Trey Millard

No. 33
- Position: Fullback

Personal information
- Born: July 25, 1991 (age 35) Columbia, Missouri, U.S.
- Listed height: 6 ft 2 in (1.88 m)
- Listed weight: 247 lb (112 kg)

Career information
- High school: Rock Bridge (Columbia, Missouri)
- College: Oklahoma
- NFL draft: 2014: 7th round, 245th overall pick

Career history
- San Francisco 49ers (2014); Kansas City Chiefs (2016);

Awards and highlights
- 2× First-team All-Big 12 (2011, 2013); 2× Second-team All-Big 12 (2010, 2012);
- Stats at Pro Football Reference

= Trey Millard =

American football player (born 1991)

Trey Millard (born July 25, 1991) is an American former football fullback.
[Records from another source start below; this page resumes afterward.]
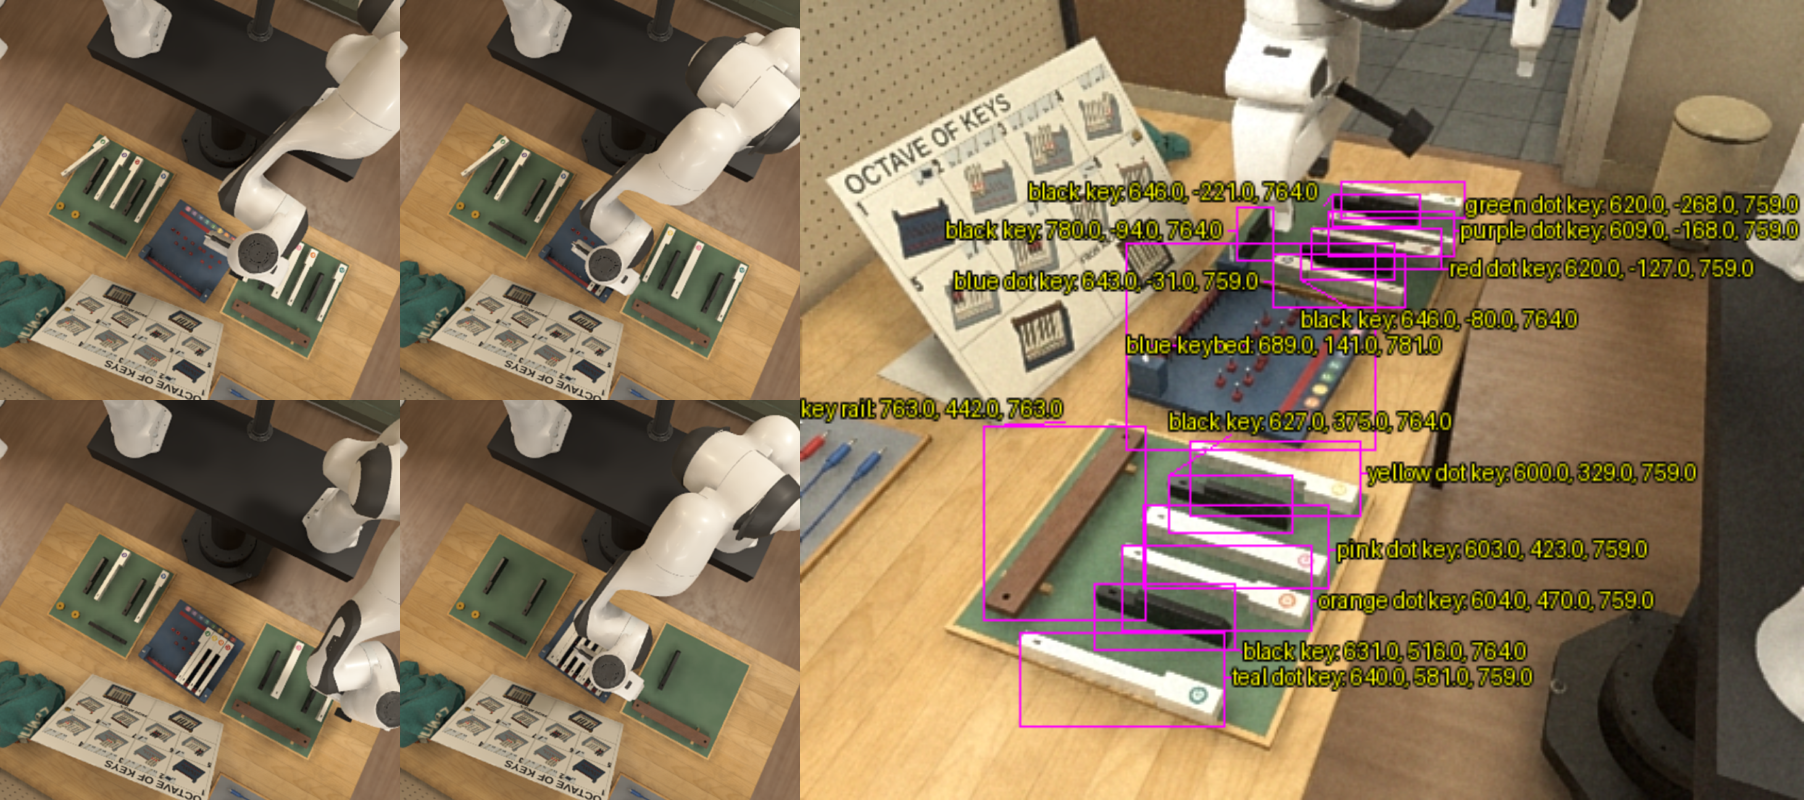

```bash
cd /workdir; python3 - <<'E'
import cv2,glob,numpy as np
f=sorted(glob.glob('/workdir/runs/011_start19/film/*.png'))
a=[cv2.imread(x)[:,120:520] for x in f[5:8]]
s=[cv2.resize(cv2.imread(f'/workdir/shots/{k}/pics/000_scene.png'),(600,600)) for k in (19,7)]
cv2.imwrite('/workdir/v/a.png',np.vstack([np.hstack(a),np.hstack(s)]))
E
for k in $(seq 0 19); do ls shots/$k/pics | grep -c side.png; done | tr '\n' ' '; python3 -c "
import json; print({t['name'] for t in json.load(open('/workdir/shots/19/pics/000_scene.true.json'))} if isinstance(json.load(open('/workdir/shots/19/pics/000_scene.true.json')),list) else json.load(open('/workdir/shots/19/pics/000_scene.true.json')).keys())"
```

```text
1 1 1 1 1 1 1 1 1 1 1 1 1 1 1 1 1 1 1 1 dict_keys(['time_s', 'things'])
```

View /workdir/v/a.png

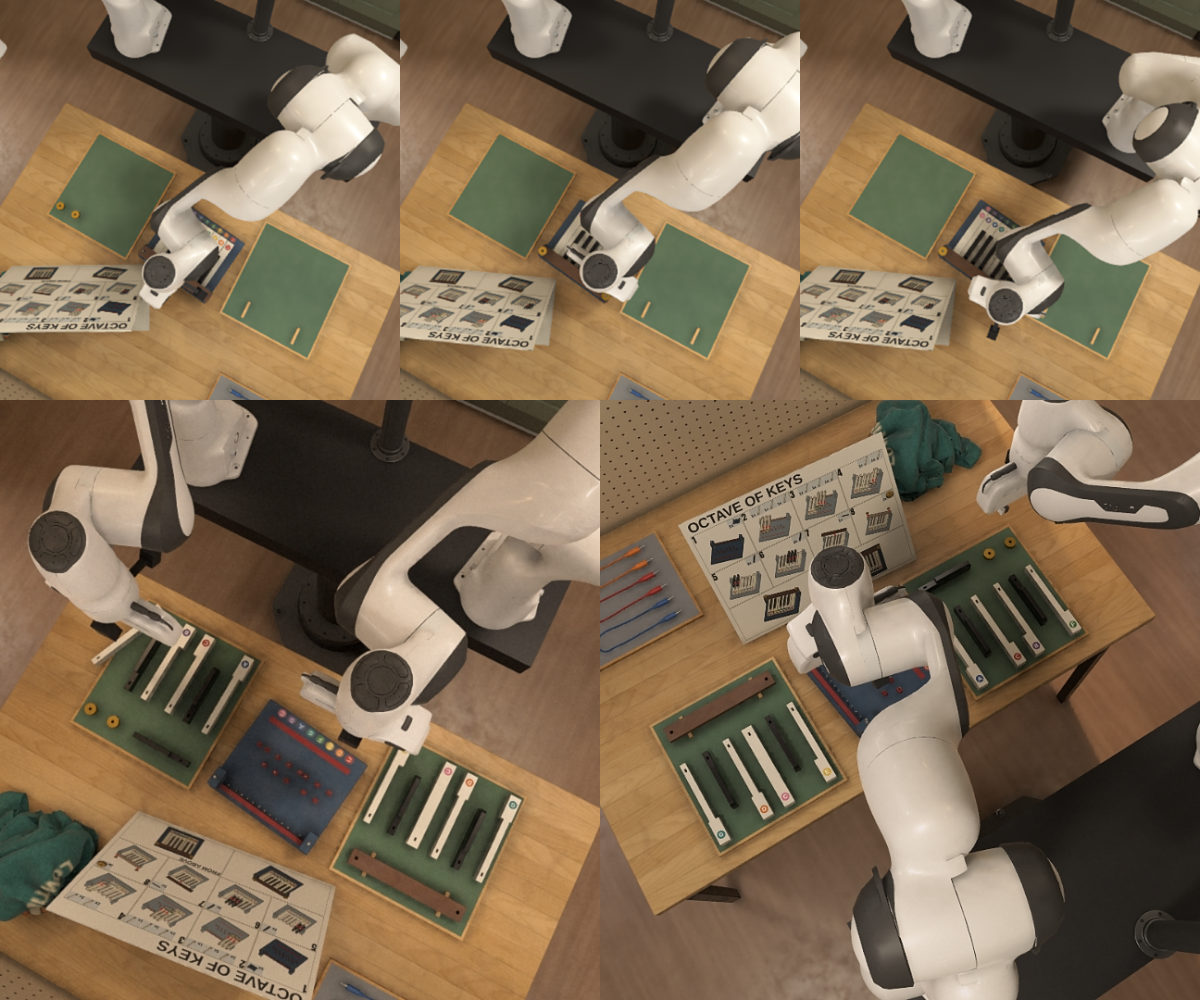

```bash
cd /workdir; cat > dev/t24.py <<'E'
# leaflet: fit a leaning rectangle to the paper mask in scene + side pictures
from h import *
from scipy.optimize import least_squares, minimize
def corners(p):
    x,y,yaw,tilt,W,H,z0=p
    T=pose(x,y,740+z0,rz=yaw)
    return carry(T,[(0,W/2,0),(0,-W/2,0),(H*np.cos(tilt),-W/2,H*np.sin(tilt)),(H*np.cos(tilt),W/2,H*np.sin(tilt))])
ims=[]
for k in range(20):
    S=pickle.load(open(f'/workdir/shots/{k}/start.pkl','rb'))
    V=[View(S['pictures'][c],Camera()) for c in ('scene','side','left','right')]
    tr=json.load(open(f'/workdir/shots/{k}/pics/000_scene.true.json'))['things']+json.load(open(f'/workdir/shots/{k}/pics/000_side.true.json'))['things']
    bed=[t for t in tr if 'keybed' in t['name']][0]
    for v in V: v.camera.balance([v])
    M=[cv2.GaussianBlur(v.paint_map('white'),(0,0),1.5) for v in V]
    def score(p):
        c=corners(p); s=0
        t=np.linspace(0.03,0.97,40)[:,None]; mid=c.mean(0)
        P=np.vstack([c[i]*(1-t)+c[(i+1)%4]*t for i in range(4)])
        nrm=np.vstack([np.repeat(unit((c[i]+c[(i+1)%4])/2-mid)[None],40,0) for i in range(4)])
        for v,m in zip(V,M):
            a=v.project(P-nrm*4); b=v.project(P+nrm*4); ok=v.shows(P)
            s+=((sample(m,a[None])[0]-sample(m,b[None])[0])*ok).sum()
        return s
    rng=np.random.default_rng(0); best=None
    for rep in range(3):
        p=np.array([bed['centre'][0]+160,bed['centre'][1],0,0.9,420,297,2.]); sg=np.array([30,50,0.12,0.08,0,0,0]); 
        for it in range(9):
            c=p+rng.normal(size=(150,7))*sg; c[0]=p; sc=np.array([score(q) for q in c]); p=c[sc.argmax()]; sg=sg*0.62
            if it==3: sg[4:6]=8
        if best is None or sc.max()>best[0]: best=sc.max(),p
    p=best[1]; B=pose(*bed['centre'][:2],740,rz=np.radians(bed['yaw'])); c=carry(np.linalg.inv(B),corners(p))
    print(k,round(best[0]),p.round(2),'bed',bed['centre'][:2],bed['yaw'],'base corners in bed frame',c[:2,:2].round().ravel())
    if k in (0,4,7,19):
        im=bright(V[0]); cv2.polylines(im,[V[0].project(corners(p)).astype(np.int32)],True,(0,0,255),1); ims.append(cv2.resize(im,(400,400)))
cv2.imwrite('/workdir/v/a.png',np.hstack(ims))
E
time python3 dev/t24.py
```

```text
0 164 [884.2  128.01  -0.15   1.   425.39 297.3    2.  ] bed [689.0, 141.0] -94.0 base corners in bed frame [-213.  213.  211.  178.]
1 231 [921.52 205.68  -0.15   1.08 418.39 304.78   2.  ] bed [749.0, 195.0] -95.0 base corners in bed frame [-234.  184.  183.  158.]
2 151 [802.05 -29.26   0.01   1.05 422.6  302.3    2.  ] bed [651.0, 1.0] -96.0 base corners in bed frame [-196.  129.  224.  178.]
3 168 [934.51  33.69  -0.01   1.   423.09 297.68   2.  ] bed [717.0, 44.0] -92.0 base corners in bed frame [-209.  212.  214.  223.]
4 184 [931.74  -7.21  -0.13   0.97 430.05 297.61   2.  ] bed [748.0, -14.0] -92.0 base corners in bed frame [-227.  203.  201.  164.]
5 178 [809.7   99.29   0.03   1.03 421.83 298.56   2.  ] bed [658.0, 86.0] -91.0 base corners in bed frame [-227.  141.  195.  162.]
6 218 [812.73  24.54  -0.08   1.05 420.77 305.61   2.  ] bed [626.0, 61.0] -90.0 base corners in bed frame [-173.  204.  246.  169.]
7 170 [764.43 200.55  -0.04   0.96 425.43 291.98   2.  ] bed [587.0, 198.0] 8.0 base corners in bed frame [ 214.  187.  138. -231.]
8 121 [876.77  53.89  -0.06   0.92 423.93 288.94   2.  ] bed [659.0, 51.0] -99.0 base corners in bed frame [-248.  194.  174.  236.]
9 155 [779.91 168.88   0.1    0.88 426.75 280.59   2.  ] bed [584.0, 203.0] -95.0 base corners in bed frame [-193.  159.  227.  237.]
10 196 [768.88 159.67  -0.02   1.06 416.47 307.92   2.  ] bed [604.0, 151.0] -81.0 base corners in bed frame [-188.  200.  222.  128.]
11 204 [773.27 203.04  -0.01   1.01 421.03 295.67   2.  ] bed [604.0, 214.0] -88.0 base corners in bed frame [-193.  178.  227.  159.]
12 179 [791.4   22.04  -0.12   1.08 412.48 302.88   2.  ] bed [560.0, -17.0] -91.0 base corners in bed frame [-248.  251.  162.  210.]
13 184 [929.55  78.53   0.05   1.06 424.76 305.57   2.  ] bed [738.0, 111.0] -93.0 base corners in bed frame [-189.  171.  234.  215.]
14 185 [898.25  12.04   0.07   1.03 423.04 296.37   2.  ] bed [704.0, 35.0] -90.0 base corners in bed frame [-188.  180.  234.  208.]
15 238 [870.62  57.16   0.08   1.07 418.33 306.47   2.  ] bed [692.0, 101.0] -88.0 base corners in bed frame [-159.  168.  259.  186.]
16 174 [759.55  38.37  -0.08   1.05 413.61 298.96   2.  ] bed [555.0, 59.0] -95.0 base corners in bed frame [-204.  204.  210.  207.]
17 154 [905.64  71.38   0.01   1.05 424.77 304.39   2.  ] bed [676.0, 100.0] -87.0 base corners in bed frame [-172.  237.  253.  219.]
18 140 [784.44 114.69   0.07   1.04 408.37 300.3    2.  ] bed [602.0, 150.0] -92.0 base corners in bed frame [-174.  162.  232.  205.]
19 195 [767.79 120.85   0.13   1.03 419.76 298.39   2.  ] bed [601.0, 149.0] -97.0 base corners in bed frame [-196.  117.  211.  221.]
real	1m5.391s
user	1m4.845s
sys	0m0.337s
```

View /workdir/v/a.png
He was selected by the San Francisco 49ers in the seventh round of the 2014 NFL draft. He played college football at Oklahoma.

==Professional career==

===San Francisco 49ers===
Millard was selected by the San Francisco 49ers in the seventh round of the 2014 NFL draft with the 245th overall pick. He was placed on the non-football injury list for the start of the 2014 NFL season.

On August 31, 2015, Millard was waived by the 49ers during the final preseason roster cuts.

===Kansas City Chiefs===
On January 5, 2016, Millard signed a futures contract with the Kansas City Chiefs.